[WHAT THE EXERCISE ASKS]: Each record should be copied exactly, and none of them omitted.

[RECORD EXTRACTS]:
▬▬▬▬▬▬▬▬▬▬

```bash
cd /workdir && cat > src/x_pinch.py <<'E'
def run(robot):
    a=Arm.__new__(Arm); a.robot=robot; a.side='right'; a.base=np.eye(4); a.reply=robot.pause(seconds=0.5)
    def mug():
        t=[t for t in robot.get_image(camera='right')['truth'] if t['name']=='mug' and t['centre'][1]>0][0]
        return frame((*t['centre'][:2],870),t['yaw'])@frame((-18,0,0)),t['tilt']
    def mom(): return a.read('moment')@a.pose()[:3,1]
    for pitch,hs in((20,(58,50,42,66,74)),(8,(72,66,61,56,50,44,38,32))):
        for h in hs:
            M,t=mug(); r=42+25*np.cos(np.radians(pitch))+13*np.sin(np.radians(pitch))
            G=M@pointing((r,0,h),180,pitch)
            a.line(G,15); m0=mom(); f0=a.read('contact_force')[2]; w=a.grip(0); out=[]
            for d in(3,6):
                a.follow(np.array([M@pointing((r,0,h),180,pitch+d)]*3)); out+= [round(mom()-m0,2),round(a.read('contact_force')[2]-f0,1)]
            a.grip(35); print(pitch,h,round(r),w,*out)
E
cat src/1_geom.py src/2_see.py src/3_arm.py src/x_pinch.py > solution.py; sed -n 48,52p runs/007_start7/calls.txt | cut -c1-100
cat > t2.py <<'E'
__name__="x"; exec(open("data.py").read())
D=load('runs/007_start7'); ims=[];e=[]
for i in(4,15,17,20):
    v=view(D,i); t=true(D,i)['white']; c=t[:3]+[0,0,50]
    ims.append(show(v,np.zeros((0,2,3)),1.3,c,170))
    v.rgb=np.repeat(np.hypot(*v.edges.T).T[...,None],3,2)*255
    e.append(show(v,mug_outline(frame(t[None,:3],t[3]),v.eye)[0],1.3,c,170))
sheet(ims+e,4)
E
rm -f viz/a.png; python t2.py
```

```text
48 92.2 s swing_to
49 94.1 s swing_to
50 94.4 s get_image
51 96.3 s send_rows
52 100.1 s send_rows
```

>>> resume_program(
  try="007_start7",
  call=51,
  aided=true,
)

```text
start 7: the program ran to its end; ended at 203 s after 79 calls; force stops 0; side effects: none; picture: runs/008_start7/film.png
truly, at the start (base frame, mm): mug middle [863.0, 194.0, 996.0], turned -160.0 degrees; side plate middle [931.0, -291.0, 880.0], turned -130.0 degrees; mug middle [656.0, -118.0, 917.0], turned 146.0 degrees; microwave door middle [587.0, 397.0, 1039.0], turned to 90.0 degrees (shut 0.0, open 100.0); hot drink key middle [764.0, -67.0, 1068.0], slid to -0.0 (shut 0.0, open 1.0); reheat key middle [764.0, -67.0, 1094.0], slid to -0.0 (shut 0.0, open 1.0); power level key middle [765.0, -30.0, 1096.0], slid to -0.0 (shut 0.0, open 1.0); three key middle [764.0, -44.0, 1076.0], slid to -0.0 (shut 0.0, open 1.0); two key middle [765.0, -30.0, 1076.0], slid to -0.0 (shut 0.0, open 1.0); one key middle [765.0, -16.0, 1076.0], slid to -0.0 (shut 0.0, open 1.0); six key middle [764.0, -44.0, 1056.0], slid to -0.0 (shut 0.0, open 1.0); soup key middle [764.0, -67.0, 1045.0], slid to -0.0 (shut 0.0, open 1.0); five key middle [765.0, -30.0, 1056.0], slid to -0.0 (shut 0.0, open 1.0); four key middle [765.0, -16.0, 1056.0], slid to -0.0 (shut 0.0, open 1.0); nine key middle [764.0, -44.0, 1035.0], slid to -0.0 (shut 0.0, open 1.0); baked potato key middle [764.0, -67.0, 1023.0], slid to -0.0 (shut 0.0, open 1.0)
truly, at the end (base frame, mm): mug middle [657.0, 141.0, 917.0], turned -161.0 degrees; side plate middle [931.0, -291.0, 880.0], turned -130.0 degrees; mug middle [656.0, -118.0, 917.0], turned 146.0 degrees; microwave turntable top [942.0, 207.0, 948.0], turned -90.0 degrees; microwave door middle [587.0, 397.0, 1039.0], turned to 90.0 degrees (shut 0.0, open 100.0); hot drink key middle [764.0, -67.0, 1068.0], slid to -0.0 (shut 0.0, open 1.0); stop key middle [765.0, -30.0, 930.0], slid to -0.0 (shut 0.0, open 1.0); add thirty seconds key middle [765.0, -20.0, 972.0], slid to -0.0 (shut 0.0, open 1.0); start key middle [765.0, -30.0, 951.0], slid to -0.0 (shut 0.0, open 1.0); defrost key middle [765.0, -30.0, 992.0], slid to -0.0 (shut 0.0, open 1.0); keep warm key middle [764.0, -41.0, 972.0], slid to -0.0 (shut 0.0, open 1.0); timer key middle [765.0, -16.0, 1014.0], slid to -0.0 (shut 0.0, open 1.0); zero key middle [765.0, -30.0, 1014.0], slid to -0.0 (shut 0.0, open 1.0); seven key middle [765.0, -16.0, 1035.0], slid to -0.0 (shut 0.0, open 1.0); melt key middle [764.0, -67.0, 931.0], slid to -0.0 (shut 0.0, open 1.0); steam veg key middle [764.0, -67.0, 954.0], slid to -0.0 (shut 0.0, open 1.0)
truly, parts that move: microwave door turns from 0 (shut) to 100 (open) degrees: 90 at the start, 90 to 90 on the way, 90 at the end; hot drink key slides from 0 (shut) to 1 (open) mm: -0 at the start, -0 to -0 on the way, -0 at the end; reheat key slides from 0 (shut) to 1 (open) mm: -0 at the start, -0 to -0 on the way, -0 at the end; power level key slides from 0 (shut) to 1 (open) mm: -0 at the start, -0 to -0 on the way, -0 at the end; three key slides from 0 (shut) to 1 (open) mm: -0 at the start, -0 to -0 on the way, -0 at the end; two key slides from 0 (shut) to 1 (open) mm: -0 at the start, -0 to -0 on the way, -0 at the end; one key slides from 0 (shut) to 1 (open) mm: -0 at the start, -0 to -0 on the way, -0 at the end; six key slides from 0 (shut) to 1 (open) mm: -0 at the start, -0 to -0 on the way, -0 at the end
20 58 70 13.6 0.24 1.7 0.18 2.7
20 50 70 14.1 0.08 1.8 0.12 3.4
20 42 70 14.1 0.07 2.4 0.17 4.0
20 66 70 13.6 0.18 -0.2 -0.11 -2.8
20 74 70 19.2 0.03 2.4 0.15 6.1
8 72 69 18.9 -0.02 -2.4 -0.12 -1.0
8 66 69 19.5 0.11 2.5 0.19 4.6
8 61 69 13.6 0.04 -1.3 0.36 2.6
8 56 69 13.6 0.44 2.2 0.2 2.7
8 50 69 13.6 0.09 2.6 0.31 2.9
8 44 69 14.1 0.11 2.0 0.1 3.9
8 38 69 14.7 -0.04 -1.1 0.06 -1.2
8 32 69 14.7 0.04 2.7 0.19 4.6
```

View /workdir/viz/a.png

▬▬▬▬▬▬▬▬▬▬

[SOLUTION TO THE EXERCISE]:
```bash
cd /workdir && cat > src/x_pinch.py <<'E'
def run(robot):
    a=Arm.__new__(Arm); a.robot=robot; a.side='right'; a.base=np.eye(4); a.reply=robot.pause(seconds=0.5)
    def mug():
        t=[t for t in robot.get_image(camera='right')['truth'] if t['name']=='mug' and t['centre'][1]>0][0]
        return frame((*t['centre'][:2],870),t['yaw'])@frame((-18,0,0)),t['tilt']
    def mom(): return a.read('moment')@a.pose()[:3,1]
    for pitch,hs in((20,(58,50,42,66,74)),(8,(72,66,61,56,50,44,38,32))):
        for h in hs:
            M,t=mug(); r=42+25*np.cos(np.radians(pitch))+13*np.sin(np.radians(pitch))
            G=M@pointing((r,0,h),180,pitch)
            a.line(G,15); m0=mom(); f0=a.read('contact_force')[2]; w=a.grip(0); out=[]
            for d in(3,6):
                a.follow(np.array([M@pointing((r,0,h),180,pitch+d)]*3)); out+= [round(mom()-m0,2),round(a.read('contact_force')[2]-f0,1)]
            a.grip(35); print(pitch,h,round(r),w,*out)
E
cat src/1_geom.py src/2_see.py src/3_arm.py src/x_pinch.py > solution.py; sed -n 48,52p runs/007_start7/calls.txt | cut -c1-100
cat > t2.py <<'E'
__name__="x"; exec(open("data.py").read())
D=load('runs/007_start7'); ims=[];e=[]
for i in(4,15,17,20):
    v=view(D,i); t=true(D,i)['white']; c=t[:3]+[0,0,50]
    ims.append(show(v,np.zeros((0,2,3)),1.3,c,170))
    v.rgb=np.repeat(np.hypot(*v.edges.T).T[...,None],3,2)*255
    e.append(show(v,mug_outline(frame(t[None,:3],t[3]),v.eye)[0],1.3,c,170))
sheet(ims+e,4)
E
rm -f viz/a.png; python t2.py
```

```text
48 92.2 s swing_to
49 94.1 s swing_to
50 94.4 s get_image
51 96.3 s send_rows
52 100.1 s send_rows
```

>>> resume_program(
  try="007_start7",
  call=51,
  aided=true,
)

```text
start 7: the program ran to its end; ended at 203 s after 79 calls; force stops 0; side effects: none; picture: runs/008_start7/film.png
truly, at the start (base frame, mm): mug middle [863.0, 194.0, 996.0], turned -160.0 degrees; side plate middle [931.0, -291.0, 880.0], turned -130.0 degrees; mug middle [656.0, -118.0, 917.0], turned 146.0 degrees; microwave door middle [587.0, 397.0, 1039.0], turned to 90.0 degrees (shut 0.0, open 100.0); hot drink key middle [764.0, -67.0, 1068.0], slid to -0.0 (shut 0.0, open 1.0); reheat key middle [764.0, -67.0, 1094.0], slid to -0.0 (shut 0.0, open 1.0); power level key middle [765.0, -30.0, 1096.0], slid to -0.0 (shut 0.0, open 1.0); three key middle [764.0, -44.0, 1076.0], slid to -0.0 (shut 0.0, open 1.0); two key middle [765.0, -30.0, 1076.0], slid to -0.0 (shut 0.0, open 1.0); one key middle [765.0, -16.0, 1076.0], slid to -0.0 (shut 0.0, open 1.0); six key middle [764.0, -44.0, 1056.0], slid to -0.0 (shut 0.0, open 1.0); soup key middle [764.0, -67.0, 1045.0], slid to -0.0 (shut 0.0, open 1.0); five key middle [765.0, -30.0, 1056.0], slid to -0.0 (shut 0.0, open 1.0); four key middle [765.0, -16.0, 1056.0], slid to -0.0 (shut 0.0, open 1.0); nine key middle [764.0, -44.0, 1035.0], slid to -0.0 (shut 0.0, open 1.0); baked potato key middle [764.0, -67.0, 1023.0], slid to -0.0 (shut 0.0, open 1.0)
truly, at the end (base frame, mm): mug middle [657.0, 141.0, 917.0], turned -161.0 degrees; side plate middle [931.0, -291.0, 880.0], turned -130.0 degrees; mug middle [656.0, -118.0, 917.0], turned 146.0 degrees; microwave turntable top [942.0, 207.0, 948.0], turned -90.0 degrees; microwave door middle [587.0, 397.0, 1039.0], turned to 90.0 degrees (shut 0.0, open 100.0); hot drink key middle [764.0, -67.0, 1068.0], slid to -0.0 (shut 0.0, open 1.0); stop key middle [765.0, -30.0, 930.0], slid to -0.0 (shut 0.0, open 1.0); add thirty seconds key middle [765.0, -20.0, 972.0], slid to -0.0 (shut 0.0, open 1.0); start key middle [765.0, -30.0, 951.0], slid to -0.0 (shut 0.0, open 1.0); defrost key middle [765.0, -30.0, 992.0], slid to -0.0 (shut 0.0, open 1.0); keep warm key middle [764.0, -41.0, 972.0], slid to -0.0 (shut 0.0, open 1.0); timer key middle [765.0, -16.0, 1014.0], slid to -0.0 (shut 0.0, open 1.0); zero key middle [765.0, -30.0, 1014.0], slid to -0.0 (shut 0.0, open 1.0); seven key middle [765.0, -16.0, 1035.0], slid to -0.0 (shut 0.0, open 1.0); melt key middle [764.0, -67.0, 931.0], slid to -0.0 (shut 0.0, open 1.0); steam veg key middle [764.0, -67.0, 954.0], slid to -0.0 (shut 0.0, open 1.0)
truly, parts that move: microwave door turns from 0 (shut) to 100 (open) degrees: 90 at the start, 90 to 90 on the way, 90 at the end; hot drink key slides from 0 (shut) to 1 (open) mm: -0 at the start, -0 to -0 on the way, -0 at the end; reheat key slides from 0 (shut) to 1 (open) mm: -0 at the start, -0 to -0 on the way, -0 at the end; power level key slides from 0 (shut) to 1 (open) mm: -0 at the start, -0 to -0 on the way, -0 at the end; three key slides from 0 (shut) to 1 (open) mm: -0 at the start, -0 to -0 on the way, -0 at the end; two key slides from 0 (shut) to 1 (open) mm: -0 at the start, -0 to -0 on the way, -0 at the end; one key slides from 0 (shut) to 1 (open) mm: -0 at the start, -0 to -0 on the way, -0 at the end; six key slides from 0 (shut) to 1 (open) mm: -0 at the start, -0 to -0 on the way, -0 at the end
20 58 70 13.6 0.24 1.7 0.18 2.7
20 50 70 14.1 0.08 1.8 0.12 3.4
20 42 70 14.1 0.07 2.4 0.17 4.0
20 66 70 13.6 0.18 -0.2 -0.11 -2.8
20 74 70 19.2 0.03 2.4 0.15 6.1
8 72 69 18.9 -0.02 -2.4 -0.12 -1.0
8 66 69 19.5 0.11 2.5 0.19 4.6
8 61 69 13.6 0.04 -1.3 0.36 2.6
8 56 69 13.6 0.44 2.2 0.2 2.7
8 50 69 13.6 0.09 2.6 0.31 2.9
8 44 69 14.1 0.11 2.0 0.1 3.9
8 38 69 14.7 -0.04 -1.1 0.06 -1.2
8 32 69 14.7 0.04 2.7 0.19 4.6
```

View /workdir/viz/a.png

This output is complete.